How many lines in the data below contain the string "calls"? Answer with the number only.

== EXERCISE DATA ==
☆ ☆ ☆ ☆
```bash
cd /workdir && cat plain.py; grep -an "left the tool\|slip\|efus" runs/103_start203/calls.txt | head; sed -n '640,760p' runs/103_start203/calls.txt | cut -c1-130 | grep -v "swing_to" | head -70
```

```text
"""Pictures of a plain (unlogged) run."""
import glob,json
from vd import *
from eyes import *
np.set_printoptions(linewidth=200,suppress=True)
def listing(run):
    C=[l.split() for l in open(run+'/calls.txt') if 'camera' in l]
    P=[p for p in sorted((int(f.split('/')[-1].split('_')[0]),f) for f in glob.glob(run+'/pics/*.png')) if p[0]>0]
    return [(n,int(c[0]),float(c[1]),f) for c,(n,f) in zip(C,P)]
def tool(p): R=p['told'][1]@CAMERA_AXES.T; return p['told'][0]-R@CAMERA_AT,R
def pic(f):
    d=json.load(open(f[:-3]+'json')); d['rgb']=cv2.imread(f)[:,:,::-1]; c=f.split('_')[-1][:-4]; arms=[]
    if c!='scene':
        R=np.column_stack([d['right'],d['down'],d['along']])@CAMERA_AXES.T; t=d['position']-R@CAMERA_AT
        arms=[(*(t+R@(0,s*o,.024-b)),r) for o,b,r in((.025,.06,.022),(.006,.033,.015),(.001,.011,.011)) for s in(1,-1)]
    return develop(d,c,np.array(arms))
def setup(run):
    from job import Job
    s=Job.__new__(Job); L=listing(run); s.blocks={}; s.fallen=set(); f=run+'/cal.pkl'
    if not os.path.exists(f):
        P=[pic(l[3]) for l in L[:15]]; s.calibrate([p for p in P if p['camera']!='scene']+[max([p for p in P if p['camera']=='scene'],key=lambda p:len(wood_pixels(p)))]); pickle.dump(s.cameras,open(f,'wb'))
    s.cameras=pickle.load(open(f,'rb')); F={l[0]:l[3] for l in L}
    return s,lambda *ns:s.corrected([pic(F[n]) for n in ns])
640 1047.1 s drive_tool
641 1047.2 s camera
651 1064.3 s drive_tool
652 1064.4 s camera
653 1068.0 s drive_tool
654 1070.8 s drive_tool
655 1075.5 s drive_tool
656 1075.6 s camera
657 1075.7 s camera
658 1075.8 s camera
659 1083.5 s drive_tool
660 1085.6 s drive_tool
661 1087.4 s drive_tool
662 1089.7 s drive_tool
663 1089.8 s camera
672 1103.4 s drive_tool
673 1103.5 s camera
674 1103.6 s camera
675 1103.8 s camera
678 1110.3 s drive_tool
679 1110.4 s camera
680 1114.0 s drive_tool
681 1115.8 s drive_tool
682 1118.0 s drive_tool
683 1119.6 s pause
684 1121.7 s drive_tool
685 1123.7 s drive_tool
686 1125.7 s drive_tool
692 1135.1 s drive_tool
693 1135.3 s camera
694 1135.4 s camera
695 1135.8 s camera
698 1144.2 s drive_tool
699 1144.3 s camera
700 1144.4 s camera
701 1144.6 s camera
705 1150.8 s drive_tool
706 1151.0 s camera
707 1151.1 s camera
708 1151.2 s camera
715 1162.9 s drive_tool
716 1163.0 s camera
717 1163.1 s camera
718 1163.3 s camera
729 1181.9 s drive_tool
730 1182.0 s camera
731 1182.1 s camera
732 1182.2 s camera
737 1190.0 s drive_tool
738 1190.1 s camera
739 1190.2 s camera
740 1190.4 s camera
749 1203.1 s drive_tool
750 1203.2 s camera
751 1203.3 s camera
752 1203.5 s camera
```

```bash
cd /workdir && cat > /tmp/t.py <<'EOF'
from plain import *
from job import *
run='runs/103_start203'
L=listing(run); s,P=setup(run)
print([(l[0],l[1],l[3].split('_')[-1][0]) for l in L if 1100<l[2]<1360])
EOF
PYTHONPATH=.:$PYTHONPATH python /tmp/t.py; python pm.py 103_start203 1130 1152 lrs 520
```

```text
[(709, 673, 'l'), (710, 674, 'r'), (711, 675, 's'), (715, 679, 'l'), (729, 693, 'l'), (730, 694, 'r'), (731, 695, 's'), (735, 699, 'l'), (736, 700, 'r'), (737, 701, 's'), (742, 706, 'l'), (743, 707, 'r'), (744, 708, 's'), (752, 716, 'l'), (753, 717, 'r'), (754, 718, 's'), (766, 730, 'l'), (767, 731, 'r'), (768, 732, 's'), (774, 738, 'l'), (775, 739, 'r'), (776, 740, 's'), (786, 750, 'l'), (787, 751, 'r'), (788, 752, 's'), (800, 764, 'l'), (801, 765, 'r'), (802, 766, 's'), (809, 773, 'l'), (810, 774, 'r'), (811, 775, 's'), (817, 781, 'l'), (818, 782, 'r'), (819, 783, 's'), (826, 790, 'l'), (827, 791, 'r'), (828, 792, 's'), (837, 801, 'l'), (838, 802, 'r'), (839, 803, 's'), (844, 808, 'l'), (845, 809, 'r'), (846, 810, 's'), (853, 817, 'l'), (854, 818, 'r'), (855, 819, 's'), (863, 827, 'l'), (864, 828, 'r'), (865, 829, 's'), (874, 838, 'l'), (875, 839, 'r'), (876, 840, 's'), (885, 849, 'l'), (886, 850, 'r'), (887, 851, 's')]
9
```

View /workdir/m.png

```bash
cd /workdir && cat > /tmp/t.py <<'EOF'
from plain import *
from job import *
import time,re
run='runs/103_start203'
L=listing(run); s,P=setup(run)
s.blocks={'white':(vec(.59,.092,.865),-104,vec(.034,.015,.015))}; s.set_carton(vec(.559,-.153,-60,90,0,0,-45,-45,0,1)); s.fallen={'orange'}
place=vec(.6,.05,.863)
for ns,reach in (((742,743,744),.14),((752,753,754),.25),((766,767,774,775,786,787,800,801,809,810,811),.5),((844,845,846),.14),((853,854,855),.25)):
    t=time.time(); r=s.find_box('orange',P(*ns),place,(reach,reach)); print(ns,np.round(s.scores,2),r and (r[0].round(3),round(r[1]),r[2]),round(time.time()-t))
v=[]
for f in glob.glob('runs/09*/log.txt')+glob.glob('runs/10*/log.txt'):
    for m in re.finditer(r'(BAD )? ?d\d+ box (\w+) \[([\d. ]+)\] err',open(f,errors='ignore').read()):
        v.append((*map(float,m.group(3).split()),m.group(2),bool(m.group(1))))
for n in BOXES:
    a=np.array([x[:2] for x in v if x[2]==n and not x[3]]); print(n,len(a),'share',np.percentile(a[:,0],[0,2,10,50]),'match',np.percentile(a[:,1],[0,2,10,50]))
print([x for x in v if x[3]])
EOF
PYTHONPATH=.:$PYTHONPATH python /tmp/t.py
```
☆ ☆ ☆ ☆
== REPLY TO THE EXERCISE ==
2